★ ★ ★ ☆ ☆
This latest real-life retelling makes it a genre hat-trick
for the Peter Berg-Mark Wahlberg duet, though the formula is showing signs of
wear. Wahlberg stars as a composite character cop, Tommy Saunders, caught up in
the events of the Boston Marathon bombings of 2013 and the subsequent manhunt.
I’ve so far held Berg in very high esteem after the
eye-gouging nihilism of Lone Survivor and
tragic visual mastery of Deepwater Horizon,
though the latter’s script issues have begun to take deeper root: Patriots Day tends to fall a tad on the flag-waving
side. It may entirely depend on where you draw the line between solidarity and jingoism,
but I think the film is at least somewhat self-aware enough to avoid such a
potentially divisive realm of thinking. A
steely Kevin Bacon plays FBI agent Richard DesLauriers, who impresses upon
everyone the dangers of even indirectly mentioning the terrorist’s chosen faith
in the immediate aftermath. As the attackers were not suicide bombers but
remained at large for several days, this danger is doubly felt.
The film is equally conscious about the inherent coldness of
situational recreations, which emerged as a necessity from day one – many felt
the decision to make the film so swiftly following the tragedy was a step too
far. As the mouthpiece for this disgust, Saunders is the only one to display
signs of protest at when a reconstruction of the scene is required for forensic
analysis, mere hours after the first blast.

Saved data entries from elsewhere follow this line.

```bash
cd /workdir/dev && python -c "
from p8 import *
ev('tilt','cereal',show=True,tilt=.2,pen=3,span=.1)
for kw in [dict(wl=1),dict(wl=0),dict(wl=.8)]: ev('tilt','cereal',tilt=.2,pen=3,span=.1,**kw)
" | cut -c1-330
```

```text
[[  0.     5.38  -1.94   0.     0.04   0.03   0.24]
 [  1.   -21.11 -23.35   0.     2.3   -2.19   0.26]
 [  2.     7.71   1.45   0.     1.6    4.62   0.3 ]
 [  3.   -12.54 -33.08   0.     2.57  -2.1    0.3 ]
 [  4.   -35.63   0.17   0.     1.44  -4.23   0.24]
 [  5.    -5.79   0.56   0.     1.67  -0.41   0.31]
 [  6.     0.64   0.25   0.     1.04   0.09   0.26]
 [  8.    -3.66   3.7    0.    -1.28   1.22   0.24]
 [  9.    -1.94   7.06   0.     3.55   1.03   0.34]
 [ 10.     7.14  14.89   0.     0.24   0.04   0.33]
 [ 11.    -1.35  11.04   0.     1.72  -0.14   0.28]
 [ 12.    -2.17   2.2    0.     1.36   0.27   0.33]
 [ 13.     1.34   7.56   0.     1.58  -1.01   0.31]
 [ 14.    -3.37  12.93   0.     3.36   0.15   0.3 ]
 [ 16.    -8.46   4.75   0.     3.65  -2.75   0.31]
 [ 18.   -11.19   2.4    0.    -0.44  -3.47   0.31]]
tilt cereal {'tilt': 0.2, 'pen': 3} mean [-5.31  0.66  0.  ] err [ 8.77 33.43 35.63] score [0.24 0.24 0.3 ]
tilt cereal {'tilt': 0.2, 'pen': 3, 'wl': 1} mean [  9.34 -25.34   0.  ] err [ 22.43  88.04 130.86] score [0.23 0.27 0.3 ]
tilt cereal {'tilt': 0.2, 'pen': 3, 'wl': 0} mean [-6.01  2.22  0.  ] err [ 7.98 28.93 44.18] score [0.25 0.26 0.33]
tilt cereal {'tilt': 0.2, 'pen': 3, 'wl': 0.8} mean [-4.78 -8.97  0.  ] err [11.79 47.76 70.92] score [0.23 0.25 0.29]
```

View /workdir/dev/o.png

Wahlberg continues to shine as an everyman; though his
characters in Berg’s previous movies were based on actual people, they still
carried that sense of home-grown loyalty and indiscriminate anguish when their
respective worlds collapsed. Saunders is a fictional person, but feels as real as
Marcus Luttrell or Mike Williams, in dramatic contrast to the insufferable
science teacher from The Happening or
the beer-swigging dad in Transformers:
Age of Extinction. Berg’s realist style continues to extend to the
supporting faces on screen, too. Those introduced in various opening montages (a
love-struck young couple, a bright-eyed police officer, a Chinese student) are people
first, characters second.
Patriots Day takes
the shape of an epic thriller in lieu of a minute-by-minute playback, and (by
the very nature of how the events played out) occasionally feels stretched but
never overwrought. As the walls close in on the two perpetrators, it feels like
a long-gestating climax, for both the police forces and the audience. The finale
is respectful and satisfying, but the ‘Boston Strong’ coda emerges completely
from left-field. Up until the conclusion, Berg has never allowed displayed the city as a character
in itself, the preceding investigation solidly told but the huge array of
characters means there’s nothing like the burning urgency of Survivor nor Deepwater. Composer Steve Jablonsky is swapped out for Trent Reznor
and Atticus Ross, and the haunting Americana of his scores is sorely missed,
and endemic of what holds the film back from complete success. It’s a quality
effort, but the true emotional core is reduced to bookends.